ART IN THE TIME OF COVID — For Hartford painter Matt Best, shown above in self-portraits highlighting the tattoos he says were prompted by the pandemic, the crisis has had a marked effect on his art He feels freer to follow his instincts and not paint in a reliable style. He also believes society as a whole will benefit, that “everything’s going to be restructured in a better way.”

The tiers of a wedding cake suggest the kind of hierarchies that don’t work anymore. “The rules have been rewritten.”.




Older “structural” works, a depiction of Matt’s anxiety, above;
Newer, featuring Madonna and Marilyn Monroe, below. In a long-ago dream, Marilyn told Matt, “You don’t need me anymore.”



MATT TELLS ABOUT HIS TATTOOS
I waited until I was in my 40s to get my first tattoo.
My tattoos are a physical reminder that I have changed on the inside. Years of therapy and living through a pandemic was liberating. I wanted my first tattoo as literal mark on my skin to remind me that something new has happened. It was meant as a reminder that I am free. I don’t need to hold on to old ideas that don’t work, I’m free of the past. I’m free to recreate myself.
My first tattoo was of a poppy (my favorite flower). In 2019 I went to the Netherlands with my sister and I found a large mound of dirt in the countryside that was covered in hundreds of poppies. I spent time drawing those poppies, filling many pages my sketchbook. I made one drawing in particular that when I looked at it later I thought, “this would be a great tattoo.” But I didn’t do it.
2020, the pandemic. Getting a tattoo fell by the wayside because it wasn’t possible. The idea was still there but like so many other things that year, it went dormant.
Summer 2020, things are opening up a bit. A former student finds me on Instagram and he has become a tattoo artist. This gets me thinking about the tattoo idea again. I still don’t do anything until I mention my tattoo idea to a friend and by coincidence that day my former student posts a photo of a tattoo he did of a flower. I decided screw it and contacted him immediately. I had my first tattoo on my left arm a few weeks later. He executed my drawing beautifully.
As many people warned me, tattoos are addictive. A month later I got two more poppies on the same arm.
In 2021 I added more poppies to my forearm. My idea is to recreate that small mountain of poppies on my arm.
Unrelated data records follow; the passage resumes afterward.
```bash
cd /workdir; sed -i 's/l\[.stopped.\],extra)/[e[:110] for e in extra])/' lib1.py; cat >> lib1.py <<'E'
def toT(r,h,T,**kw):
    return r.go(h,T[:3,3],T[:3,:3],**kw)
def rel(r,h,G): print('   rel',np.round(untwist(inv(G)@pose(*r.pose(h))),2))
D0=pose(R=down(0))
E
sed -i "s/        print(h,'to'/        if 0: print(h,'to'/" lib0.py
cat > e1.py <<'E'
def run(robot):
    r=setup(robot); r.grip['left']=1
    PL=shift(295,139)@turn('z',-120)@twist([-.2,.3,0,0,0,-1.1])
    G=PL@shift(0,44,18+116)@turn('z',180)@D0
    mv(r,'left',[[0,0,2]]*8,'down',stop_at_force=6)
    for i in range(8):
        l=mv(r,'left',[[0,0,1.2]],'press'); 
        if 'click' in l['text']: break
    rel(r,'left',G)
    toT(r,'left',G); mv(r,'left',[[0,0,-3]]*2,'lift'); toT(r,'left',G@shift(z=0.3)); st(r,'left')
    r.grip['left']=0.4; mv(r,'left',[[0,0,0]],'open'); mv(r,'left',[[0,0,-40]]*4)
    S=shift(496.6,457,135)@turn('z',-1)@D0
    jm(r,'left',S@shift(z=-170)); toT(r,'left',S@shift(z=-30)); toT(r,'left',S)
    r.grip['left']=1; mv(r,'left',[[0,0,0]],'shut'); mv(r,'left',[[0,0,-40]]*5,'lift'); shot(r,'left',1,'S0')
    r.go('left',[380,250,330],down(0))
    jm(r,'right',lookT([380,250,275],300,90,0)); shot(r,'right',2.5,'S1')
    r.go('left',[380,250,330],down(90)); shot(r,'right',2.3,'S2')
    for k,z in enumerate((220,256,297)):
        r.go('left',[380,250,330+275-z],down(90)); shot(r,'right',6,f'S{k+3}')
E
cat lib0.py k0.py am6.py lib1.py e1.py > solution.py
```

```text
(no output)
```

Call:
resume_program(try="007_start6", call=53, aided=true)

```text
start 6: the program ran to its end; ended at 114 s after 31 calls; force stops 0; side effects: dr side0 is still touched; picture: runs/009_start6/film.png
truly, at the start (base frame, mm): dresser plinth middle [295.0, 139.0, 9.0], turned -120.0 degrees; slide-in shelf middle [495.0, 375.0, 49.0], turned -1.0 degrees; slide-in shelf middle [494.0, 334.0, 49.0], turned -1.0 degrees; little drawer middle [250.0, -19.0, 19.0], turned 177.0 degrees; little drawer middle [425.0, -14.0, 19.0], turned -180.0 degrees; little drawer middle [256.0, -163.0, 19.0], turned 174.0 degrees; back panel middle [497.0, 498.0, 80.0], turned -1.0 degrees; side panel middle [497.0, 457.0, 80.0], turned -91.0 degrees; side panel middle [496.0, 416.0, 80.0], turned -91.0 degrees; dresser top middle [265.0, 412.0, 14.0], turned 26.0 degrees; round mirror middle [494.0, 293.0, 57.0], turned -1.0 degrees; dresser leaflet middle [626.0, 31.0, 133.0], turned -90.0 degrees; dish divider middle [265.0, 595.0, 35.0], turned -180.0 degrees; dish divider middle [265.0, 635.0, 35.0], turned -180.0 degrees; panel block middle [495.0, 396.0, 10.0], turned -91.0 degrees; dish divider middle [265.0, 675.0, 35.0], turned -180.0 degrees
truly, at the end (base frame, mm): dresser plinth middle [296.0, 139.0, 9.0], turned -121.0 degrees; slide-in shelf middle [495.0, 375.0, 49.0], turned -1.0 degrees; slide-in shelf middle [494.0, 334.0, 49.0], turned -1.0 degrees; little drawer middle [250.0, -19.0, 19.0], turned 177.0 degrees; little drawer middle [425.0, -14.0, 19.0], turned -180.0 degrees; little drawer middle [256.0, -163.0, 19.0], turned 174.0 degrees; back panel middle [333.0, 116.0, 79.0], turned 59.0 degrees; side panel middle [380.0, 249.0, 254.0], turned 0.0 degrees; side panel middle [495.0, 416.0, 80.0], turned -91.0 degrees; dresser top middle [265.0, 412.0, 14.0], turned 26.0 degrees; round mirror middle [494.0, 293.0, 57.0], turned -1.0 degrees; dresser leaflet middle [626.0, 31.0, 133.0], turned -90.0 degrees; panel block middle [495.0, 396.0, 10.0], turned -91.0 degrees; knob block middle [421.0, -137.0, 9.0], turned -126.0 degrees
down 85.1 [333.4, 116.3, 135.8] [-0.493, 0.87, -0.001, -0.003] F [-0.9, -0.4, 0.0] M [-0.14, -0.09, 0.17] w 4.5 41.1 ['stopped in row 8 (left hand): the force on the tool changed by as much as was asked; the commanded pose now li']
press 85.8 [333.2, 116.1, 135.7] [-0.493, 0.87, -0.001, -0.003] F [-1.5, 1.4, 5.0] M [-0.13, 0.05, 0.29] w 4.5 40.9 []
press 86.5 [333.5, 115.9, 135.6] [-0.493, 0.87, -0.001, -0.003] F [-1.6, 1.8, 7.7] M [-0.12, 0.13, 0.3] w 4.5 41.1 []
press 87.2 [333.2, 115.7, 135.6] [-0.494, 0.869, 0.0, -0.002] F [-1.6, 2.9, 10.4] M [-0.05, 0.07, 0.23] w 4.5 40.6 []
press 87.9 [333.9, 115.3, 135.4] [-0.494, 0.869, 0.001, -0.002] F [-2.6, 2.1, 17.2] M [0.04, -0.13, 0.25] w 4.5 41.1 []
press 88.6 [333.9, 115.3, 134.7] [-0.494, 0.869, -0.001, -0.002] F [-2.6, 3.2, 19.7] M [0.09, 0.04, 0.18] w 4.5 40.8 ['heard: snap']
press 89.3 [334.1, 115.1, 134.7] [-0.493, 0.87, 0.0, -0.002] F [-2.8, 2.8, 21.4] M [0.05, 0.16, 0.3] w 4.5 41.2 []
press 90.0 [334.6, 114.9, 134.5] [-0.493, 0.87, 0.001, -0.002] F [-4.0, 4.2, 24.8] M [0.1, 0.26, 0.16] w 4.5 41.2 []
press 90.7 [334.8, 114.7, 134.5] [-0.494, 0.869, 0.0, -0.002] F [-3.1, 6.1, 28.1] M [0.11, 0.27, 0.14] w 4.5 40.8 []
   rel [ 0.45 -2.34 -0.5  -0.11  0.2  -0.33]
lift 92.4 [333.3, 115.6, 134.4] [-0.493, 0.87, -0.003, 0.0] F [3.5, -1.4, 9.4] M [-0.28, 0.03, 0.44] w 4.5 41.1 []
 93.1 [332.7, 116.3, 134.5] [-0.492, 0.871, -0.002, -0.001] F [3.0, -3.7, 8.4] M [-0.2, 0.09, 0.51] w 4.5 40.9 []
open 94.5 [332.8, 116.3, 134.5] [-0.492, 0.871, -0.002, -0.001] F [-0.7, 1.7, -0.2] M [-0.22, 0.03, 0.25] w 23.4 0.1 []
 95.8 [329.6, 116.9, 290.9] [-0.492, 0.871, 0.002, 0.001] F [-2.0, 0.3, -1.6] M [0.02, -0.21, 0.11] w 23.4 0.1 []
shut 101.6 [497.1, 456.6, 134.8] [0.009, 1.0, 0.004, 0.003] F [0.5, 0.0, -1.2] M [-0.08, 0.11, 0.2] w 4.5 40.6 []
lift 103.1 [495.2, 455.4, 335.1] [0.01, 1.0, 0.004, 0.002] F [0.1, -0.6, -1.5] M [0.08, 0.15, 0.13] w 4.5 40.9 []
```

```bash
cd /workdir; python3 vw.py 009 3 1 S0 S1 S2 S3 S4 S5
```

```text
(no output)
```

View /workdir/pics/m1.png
My poppy arm reminds me of times before the pandemic when I was lucky enough to travel and see beautiful poppies blowing in the wind. My arm looks like my sketchbook now.
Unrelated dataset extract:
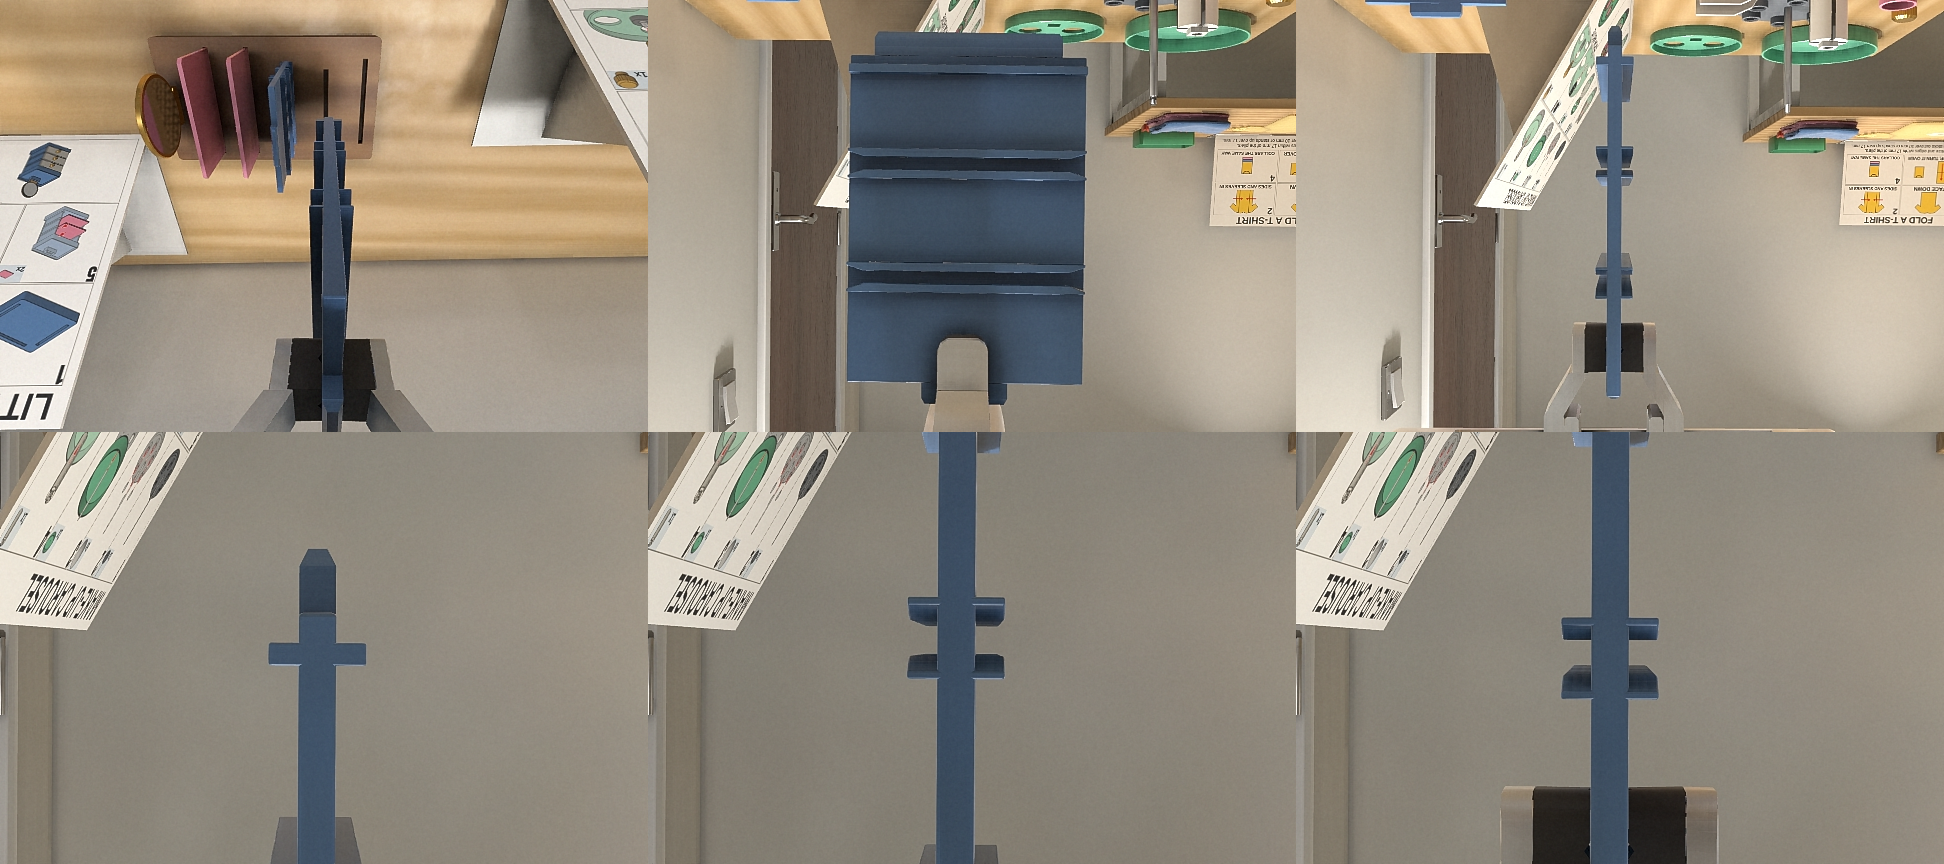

A friend told me my right arm is boring so I added a larger tattoo of three lady slippers to my right arm this year. Every spring my partner Paul and I go on a lady slipper “hunt.” This tattoo is a representation of the two of us (the third flower being our cat). For me this tattoo represents spring, it’s a celebration of my second vaccine dose (I got the tattoo on the two weeks past my second vaccination date), and a reminder that things grow and change.